David Abrahams wrote:

> I think the "quoted" name hurts the understandability of the idiom for
> anyone but a lisp programmer. There are technical reasons apart from
> broken compilers to prefer this idiom, but I'll let Aleksey address
> them.

I'm certainly not a Lisp programmer, so that absolutely could
be the case. As I said, I'm approaching this from a novice
standpoint. I'd like to hear about the other technical reasons.
I have _Generative_Programming_ but haven't got to that point
in the book yet. :)

>>By this point I was almost totally dumbfounded. That's a lot of
>>ugly code to do a conceptually very simple thing. Andrei is right.
>>Template metaprogramming is more naturally expressed using recursion
>>because templates define a functional language. I'm reminded of the
>>ugly transformations from recursion to iteration, or explicity
>>coding a parser value stack rather than using inherited and
>>synthesized attributes. Yes, it's possible, but why do it when it
>>is often much simpler to let things "fall out" naturally? Less
>>code, fewer bugs.
>
> I think you're drawing conclusions from things unrelated to the
> conclusions themselves.

Err..urm...huh? What things?

> People have the same complaints about the STL. We all know that the
> use of lots of composers and binders can make code hard to read, and
> many of us wouldn't write that way for runtime code.

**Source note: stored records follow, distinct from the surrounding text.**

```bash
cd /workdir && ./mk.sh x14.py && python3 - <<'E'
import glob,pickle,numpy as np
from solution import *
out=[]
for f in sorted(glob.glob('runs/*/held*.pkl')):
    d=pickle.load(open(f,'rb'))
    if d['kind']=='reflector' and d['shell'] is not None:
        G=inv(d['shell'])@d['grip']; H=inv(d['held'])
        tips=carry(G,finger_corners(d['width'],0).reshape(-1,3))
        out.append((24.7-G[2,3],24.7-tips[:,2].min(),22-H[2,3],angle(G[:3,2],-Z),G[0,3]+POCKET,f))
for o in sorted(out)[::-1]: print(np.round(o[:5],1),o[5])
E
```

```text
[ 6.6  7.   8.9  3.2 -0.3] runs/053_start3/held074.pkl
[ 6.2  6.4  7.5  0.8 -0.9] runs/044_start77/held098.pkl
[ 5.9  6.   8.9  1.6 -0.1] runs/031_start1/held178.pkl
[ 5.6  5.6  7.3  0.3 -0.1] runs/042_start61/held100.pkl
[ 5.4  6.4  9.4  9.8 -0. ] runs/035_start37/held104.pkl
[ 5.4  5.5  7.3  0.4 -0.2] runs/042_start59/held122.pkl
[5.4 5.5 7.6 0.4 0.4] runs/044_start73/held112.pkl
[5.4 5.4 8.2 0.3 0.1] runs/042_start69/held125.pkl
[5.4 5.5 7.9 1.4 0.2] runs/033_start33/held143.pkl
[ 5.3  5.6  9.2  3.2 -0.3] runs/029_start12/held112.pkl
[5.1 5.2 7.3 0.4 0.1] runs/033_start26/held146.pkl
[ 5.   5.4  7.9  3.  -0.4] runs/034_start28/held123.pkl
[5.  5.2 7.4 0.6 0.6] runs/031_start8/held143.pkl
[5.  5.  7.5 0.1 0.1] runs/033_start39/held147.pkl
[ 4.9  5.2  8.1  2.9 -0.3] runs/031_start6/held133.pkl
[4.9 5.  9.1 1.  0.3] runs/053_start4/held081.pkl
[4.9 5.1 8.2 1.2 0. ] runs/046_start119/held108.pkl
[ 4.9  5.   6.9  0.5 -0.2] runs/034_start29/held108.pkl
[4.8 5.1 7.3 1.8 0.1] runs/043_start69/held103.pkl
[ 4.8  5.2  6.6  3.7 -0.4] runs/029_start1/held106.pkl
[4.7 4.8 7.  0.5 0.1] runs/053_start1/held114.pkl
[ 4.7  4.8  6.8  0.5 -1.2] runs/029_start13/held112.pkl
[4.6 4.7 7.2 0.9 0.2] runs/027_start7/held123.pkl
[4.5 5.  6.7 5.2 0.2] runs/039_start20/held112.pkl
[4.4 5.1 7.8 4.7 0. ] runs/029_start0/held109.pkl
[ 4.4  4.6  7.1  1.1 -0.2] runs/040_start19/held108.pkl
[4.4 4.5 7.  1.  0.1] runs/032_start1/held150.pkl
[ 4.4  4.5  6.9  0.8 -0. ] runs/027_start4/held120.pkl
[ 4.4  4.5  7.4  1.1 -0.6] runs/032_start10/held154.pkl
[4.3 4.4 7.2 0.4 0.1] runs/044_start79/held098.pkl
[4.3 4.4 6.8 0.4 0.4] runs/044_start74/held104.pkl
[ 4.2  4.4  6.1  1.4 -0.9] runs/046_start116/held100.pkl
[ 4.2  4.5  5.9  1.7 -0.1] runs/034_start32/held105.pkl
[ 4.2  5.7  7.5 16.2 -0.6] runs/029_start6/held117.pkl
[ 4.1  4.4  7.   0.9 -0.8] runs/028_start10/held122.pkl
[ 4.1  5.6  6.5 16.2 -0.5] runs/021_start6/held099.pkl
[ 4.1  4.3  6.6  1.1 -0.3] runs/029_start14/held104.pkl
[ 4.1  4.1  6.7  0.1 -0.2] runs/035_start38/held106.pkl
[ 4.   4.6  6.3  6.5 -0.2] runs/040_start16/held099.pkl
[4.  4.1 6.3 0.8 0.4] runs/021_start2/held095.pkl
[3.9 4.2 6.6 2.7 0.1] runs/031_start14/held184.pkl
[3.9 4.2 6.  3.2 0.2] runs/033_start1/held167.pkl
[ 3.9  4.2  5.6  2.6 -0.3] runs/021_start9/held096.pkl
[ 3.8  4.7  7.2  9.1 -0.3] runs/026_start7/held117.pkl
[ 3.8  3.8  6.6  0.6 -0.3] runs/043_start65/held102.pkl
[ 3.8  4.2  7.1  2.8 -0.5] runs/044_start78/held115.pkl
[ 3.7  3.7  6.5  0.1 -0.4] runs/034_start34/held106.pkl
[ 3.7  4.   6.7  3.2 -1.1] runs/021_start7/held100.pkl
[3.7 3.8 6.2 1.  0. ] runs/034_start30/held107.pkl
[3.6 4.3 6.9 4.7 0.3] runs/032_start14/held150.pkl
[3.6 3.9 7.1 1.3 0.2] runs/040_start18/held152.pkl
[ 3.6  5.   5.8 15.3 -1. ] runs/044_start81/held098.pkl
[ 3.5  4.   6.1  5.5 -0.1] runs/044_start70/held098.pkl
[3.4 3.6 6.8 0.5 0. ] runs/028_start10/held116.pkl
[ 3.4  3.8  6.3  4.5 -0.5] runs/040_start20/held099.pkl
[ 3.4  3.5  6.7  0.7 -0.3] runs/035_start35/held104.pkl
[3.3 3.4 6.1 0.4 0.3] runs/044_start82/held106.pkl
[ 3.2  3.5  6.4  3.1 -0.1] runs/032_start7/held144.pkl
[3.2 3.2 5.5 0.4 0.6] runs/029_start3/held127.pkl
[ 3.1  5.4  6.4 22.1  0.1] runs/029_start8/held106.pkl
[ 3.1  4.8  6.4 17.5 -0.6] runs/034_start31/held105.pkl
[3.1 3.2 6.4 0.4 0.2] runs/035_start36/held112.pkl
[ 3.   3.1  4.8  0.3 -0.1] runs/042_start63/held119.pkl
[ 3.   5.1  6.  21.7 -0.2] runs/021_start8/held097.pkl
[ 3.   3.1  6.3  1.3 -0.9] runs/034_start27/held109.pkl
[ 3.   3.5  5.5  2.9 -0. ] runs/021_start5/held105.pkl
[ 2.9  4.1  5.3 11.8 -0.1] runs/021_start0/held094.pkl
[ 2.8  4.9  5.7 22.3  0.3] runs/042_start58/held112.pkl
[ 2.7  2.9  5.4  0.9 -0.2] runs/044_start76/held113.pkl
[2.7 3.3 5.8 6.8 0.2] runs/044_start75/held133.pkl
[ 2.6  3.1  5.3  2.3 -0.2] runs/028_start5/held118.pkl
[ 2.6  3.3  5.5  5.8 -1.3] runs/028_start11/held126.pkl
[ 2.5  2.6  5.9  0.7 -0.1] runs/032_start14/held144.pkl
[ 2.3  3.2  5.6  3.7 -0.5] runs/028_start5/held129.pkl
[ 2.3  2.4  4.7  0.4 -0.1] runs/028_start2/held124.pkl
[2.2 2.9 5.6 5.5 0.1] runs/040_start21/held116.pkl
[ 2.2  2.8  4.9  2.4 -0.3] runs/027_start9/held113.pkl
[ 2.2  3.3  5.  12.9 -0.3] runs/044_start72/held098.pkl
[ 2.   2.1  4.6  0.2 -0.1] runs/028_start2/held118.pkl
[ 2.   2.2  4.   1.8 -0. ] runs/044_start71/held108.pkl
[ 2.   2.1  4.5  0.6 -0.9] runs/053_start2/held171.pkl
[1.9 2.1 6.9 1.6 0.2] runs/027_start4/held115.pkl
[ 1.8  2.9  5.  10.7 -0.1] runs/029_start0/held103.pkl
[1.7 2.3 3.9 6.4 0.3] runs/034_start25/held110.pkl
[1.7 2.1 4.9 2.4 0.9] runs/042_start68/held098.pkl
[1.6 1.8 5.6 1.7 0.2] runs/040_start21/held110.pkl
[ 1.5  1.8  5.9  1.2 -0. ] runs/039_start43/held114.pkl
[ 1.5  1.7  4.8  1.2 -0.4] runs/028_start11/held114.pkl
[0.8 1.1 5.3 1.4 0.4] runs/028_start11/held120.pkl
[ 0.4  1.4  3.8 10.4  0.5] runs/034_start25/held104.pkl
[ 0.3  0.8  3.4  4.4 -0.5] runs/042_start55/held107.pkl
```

That's exactly what I was getting at, though I didn't state it
explicitly. We don't like STL code that looks messy, so why
should MPL code be messy?

> Let's see if we can rewrite Mat's example more simply, if in more
> characters:

Good, this is a useful exercise.

> // Now we can define GenScatterHierarchy
>
> template <class TList, class Transformation>
> struct GenScatterHierarchy {
> typedef boost::mpl::for_each<
> TList, EmptyType, inherit_transformed<Transformation>
> >::state type;
> };

This is certainly much more readable. "Aggregating" the
pieces-parts into inherit_transformed improved my understanding
greatly. Still, a looping construct to generate trees seems
a little "out of place." For me, recursion is just much more
natural. Perhaps this isn't true for most.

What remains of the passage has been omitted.